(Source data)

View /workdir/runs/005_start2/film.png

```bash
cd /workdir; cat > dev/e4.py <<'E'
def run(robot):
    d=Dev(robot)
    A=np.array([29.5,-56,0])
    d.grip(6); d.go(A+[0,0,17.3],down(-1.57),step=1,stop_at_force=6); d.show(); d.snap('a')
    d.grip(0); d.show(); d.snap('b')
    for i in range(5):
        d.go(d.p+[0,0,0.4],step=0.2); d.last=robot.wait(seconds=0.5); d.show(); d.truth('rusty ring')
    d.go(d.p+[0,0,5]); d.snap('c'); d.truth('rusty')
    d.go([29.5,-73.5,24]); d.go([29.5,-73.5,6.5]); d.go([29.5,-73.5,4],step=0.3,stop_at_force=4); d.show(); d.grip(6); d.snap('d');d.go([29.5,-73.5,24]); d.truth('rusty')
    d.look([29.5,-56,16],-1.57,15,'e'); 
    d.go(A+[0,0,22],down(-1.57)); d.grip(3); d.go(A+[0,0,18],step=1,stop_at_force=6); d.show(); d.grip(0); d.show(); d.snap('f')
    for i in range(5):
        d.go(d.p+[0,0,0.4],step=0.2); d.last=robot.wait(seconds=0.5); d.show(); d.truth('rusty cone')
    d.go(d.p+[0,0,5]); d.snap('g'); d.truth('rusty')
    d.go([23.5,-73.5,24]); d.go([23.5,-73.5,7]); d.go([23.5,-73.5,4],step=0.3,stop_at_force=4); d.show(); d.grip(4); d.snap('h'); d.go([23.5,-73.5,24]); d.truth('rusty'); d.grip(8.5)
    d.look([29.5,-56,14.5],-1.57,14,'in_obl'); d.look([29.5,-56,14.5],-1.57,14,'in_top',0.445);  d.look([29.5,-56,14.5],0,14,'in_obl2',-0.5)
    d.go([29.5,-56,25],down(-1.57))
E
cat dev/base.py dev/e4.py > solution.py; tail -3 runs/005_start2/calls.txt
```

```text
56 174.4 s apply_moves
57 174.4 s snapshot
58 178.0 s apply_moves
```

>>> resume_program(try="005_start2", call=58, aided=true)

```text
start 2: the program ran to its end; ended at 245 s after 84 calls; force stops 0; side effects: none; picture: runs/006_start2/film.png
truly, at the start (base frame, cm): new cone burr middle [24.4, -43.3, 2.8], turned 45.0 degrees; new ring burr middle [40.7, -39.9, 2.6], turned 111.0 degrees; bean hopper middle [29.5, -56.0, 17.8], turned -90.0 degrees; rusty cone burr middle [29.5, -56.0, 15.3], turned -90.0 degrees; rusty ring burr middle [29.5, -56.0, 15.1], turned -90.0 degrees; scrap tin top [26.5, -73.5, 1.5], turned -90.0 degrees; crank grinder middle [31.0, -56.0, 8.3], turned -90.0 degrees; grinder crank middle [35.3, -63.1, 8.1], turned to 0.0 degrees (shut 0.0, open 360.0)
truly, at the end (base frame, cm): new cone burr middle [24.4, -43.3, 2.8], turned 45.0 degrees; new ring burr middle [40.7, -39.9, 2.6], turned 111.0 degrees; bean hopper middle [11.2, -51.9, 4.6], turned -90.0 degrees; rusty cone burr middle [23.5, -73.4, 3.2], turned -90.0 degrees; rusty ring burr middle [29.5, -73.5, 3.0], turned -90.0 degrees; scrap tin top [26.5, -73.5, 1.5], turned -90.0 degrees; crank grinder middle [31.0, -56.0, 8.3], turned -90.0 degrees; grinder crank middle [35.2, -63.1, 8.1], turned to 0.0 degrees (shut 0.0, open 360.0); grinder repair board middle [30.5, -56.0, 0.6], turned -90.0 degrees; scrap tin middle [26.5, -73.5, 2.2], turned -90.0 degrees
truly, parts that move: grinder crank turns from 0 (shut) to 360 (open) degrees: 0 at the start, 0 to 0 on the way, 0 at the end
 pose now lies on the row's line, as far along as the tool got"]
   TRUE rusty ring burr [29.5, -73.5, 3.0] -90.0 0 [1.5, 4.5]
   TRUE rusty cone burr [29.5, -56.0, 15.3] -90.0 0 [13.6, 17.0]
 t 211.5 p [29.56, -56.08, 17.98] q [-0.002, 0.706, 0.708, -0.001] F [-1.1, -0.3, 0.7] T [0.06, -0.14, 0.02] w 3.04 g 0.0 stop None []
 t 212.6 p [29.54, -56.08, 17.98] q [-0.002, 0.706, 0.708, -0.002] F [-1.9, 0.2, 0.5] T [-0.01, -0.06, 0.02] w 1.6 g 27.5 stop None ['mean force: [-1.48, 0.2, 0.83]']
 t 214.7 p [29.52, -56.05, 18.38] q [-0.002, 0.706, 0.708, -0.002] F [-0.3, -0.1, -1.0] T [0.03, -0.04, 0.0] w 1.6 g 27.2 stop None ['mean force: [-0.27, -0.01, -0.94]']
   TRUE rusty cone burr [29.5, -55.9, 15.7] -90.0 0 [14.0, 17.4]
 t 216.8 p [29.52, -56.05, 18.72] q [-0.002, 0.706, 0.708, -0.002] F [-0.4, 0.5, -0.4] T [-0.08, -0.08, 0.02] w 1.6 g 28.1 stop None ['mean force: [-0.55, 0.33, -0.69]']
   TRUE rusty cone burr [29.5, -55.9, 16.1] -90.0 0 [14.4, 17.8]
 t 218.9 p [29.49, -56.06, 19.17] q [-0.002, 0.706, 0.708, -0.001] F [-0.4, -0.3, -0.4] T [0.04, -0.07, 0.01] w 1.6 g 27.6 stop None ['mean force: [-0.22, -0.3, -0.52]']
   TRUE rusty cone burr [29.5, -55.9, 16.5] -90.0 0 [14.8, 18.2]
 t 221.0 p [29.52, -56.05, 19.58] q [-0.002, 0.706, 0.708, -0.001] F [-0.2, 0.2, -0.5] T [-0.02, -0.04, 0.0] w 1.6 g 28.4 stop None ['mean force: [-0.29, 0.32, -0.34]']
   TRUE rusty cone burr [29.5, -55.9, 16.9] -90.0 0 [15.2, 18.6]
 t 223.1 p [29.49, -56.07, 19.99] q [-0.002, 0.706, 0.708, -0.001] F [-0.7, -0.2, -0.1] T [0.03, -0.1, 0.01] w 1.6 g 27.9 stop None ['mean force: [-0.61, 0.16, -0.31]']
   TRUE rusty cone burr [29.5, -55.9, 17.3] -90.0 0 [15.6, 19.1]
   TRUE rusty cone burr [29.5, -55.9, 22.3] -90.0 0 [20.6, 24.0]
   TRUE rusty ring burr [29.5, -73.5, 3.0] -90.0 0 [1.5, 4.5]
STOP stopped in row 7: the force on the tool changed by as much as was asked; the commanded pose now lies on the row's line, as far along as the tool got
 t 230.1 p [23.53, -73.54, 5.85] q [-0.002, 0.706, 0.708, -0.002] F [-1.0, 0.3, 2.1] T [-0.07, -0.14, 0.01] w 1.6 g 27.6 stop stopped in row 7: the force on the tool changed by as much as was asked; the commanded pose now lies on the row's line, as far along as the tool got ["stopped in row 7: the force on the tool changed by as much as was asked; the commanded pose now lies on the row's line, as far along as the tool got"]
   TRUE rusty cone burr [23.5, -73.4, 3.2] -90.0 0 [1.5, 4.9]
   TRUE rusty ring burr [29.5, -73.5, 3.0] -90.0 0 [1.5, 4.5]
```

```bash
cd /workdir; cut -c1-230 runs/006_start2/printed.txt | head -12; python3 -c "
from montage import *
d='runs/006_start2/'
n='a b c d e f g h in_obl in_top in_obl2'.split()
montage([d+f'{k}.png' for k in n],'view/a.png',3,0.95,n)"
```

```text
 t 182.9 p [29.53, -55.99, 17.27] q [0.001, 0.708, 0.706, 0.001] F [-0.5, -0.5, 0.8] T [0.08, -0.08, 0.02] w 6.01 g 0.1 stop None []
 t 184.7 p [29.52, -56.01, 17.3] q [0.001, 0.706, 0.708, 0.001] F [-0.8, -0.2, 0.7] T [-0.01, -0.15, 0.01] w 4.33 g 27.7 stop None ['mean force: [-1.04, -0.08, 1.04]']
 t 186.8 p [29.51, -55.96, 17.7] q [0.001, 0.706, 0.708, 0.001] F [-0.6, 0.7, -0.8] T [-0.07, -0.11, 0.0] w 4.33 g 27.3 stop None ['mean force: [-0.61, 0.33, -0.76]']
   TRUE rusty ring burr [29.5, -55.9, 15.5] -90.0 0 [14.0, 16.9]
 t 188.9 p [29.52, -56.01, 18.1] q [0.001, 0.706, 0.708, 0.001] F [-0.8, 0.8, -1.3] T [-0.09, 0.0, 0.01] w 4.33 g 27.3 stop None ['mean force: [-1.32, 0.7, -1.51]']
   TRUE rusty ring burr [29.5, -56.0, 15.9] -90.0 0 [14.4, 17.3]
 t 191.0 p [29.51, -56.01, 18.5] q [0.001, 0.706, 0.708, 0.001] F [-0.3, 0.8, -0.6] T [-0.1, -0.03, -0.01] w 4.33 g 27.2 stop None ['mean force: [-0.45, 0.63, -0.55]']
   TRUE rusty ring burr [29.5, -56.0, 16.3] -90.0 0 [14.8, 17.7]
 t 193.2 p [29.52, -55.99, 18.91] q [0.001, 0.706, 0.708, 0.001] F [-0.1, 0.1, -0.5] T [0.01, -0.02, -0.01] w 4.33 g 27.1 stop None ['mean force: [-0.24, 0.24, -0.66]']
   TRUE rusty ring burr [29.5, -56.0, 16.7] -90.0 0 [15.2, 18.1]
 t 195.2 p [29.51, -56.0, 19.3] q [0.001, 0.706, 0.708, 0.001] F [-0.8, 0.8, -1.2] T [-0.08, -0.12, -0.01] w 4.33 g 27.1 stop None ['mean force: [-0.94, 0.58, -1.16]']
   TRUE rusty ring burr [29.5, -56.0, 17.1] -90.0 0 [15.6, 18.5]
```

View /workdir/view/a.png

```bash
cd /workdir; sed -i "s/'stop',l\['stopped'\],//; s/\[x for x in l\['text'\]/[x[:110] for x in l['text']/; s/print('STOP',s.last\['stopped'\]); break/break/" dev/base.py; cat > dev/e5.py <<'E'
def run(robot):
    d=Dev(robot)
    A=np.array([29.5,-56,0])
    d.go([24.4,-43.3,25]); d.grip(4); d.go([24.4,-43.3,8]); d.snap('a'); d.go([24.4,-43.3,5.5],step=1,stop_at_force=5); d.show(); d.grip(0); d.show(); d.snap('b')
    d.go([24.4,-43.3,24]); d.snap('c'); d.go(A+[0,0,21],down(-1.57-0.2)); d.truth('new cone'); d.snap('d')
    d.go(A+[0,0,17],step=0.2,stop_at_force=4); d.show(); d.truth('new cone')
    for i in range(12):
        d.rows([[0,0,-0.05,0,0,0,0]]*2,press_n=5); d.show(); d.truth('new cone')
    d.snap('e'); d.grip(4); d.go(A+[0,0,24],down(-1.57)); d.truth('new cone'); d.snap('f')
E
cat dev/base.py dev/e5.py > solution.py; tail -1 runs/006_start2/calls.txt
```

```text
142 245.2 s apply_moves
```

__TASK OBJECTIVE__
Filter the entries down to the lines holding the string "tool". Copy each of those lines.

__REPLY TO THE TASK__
 pose now lies on the row's line, as far along as the tool got"]
STOP stopped in row 7: the force on the tool changed by as much as was asked; the commanded pose now lies on the row's line, as far along as the tool got
 t 230.1 p [23.53, -73.54, 5.85] q [-0.002, 0.706, 0.708, -0.002] F [-1.0, 0.3, 2.1] T [-0.07, -0.14, 0.01] w 1.6 g 27.6 stop stopped in row 7: the force on the tool changed by as much as was asked; the commanded pose now lies on the row's line, as far along as the tool got ["stopped in row 7: the force on the tool changed by as much as was asked; the commanded pose now lies on the row's line, as far along as the tool got"]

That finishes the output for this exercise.